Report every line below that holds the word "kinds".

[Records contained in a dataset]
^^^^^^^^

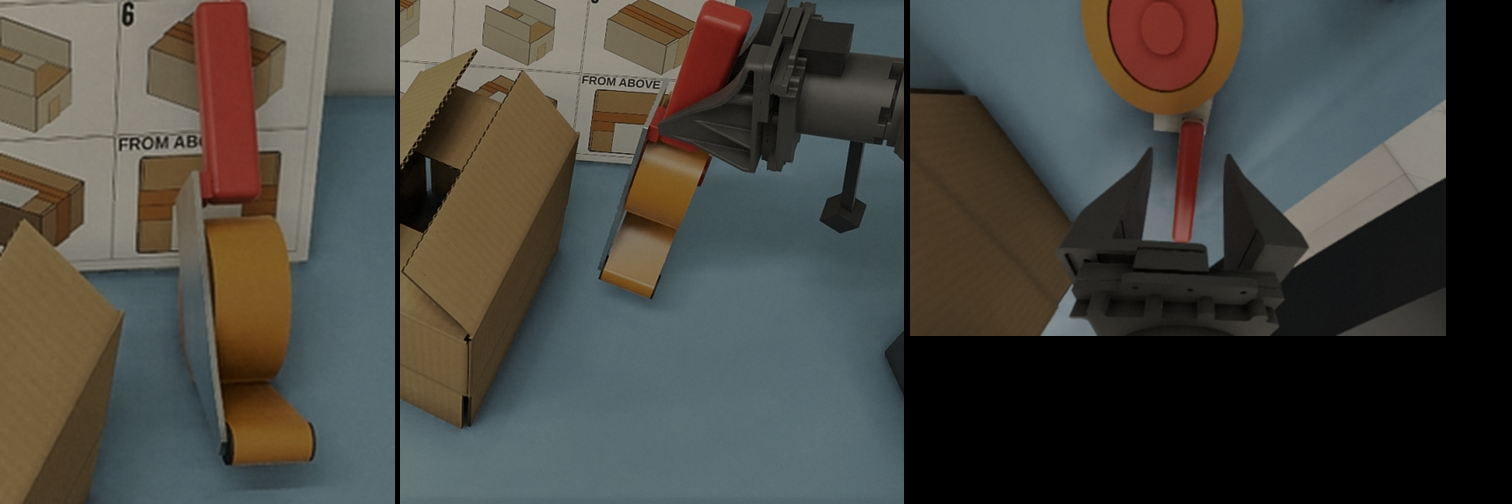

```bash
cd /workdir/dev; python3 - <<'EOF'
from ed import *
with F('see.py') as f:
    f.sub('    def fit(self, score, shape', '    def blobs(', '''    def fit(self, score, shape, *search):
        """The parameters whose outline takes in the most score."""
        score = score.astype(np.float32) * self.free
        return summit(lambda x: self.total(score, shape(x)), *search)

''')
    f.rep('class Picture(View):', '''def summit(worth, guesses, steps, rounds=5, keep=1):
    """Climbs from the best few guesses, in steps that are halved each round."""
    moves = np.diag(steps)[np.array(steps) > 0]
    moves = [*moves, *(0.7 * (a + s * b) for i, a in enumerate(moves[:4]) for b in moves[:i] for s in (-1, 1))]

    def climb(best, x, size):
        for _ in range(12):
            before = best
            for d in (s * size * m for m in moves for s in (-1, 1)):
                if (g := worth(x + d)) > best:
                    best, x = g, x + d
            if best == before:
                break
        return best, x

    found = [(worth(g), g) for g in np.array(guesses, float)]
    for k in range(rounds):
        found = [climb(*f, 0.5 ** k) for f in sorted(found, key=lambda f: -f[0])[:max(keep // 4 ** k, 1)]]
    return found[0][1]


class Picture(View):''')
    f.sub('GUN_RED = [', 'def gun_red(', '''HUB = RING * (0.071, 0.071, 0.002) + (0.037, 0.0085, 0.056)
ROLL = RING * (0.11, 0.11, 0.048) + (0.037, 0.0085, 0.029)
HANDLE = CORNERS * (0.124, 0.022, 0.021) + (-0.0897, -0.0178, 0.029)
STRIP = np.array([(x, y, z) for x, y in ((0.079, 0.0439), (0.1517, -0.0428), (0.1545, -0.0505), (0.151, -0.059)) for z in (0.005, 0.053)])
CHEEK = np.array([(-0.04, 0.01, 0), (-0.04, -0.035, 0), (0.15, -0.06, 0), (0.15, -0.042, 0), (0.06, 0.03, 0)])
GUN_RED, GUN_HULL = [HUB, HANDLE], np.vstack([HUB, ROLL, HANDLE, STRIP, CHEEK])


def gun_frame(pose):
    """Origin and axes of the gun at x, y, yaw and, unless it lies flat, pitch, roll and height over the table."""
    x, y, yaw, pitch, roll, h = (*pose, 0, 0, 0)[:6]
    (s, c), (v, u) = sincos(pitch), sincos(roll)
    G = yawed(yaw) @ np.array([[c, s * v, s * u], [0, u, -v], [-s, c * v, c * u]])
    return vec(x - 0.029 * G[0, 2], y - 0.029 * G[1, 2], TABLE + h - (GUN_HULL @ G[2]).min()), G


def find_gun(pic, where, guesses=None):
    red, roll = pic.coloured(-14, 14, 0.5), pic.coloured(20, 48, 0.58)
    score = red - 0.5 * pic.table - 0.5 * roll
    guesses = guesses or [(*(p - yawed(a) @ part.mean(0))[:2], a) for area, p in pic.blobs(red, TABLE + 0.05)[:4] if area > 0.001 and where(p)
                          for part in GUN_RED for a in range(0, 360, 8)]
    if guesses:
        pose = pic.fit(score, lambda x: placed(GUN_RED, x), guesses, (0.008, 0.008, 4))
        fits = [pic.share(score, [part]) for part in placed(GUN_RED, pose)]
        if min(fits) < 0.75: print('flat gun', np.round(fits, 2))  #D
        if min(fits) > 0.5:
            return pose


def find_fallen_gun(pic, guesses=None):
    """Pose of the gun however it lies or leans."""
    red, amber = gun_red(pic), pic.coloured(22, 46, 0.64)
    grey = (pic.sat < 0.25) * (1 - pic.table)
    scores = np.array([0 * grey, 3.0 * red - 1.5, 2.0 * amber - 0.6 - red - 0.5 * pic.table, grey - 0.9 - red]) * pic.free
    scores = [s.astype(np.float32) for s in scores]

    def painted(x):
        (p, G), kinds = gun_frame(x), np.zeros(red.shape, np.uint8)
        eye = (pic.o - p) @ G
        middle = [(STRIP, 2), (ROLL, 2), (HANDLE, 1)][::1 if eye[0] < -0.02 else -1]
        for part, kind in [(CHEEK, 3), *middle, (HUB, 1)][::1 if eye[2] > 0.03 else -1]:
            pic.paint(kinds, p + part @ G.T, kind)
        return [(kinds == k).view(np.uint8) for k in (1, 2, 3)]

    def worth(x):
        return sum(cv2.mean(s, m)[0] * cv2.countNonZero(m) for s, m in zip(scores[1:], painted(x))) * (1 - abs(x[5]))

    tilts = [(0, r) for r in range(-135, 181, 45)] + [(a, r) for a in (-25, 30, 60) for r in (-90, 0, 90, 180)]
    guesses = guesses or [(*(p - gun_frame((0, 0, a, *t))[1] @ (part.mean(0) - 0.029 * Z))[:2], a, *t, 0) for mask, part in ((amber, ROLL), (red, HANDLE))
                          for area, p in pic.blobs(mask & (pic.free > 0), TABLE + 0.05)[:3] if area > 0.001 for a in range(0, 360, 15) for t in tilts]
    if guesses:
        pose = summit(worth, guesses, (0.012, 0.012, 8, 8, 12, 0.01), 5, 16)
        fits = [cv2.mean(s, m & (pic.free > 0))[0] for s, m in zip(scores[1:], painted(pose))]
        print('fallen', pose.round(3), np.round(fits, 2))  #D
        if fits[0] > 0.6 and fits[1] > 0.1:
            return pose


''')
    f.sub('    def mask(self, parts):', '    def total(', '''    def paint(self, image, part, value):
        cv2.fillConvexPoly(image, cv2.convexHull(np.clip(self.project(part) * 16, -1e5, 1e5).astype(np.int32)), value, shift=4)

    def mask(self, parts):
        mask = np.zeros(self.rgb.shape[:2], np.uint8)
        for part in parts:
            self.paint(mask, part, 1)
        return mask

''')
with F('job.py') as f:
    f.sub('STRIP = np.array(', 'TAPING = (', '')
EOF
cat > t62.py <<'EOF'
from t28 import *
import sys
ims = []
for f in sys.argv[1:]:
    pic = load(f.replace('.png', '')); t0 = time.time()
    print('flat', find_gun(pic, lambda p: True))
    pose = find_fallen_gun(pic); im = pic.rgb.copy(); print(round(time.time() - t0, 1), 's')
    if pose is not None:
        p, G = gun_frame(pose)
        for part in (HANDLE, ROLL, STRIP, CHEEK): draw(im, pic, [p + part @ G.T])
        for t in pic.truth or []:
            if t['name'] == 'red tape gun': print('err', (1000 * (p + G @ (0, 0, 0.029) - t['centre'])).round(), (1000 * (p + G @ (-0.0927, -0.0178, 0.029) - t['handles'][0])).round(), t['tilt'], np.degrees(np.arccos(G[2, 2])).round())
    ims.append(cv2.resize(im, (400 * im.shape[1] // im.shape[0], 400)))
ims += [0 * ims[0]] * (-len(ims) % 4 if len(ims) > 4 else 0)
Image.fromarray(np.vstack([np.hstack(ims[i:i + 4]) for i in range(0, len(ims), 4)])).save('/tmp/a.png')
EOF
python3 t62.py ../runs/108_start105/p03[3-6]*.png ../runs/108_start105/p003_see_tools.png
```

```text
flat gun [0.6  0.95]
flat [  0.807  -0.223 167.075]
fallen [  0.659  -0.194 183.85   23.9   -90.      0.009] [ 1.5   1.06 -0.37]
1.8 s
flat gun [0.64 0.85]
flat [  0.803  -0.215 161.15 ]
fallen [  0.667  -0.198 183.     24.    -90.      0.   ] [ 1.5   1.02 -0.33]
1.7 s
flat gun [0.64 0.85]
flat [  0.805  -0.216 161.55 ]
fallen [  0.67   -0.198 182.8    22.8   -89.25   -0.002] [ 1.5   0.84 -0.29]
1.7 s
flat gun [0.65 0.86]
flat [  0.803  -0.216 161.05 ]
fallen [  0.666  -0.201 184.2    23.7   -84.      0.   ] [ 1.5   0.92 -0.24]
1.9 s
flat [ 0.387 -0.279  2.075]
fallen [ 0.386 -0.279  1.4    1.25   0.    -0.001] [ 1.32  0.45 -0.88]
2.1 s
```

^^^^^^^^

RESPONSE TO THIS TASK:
        (p, G), kinds = gun_frame(x), np.zeros(red.shape, np.uint8)
            pic.paint(kinds, p + part @ G.T, kind)
        return [(kinds == k).view(np.uint8) for k in (1, 2, 3)]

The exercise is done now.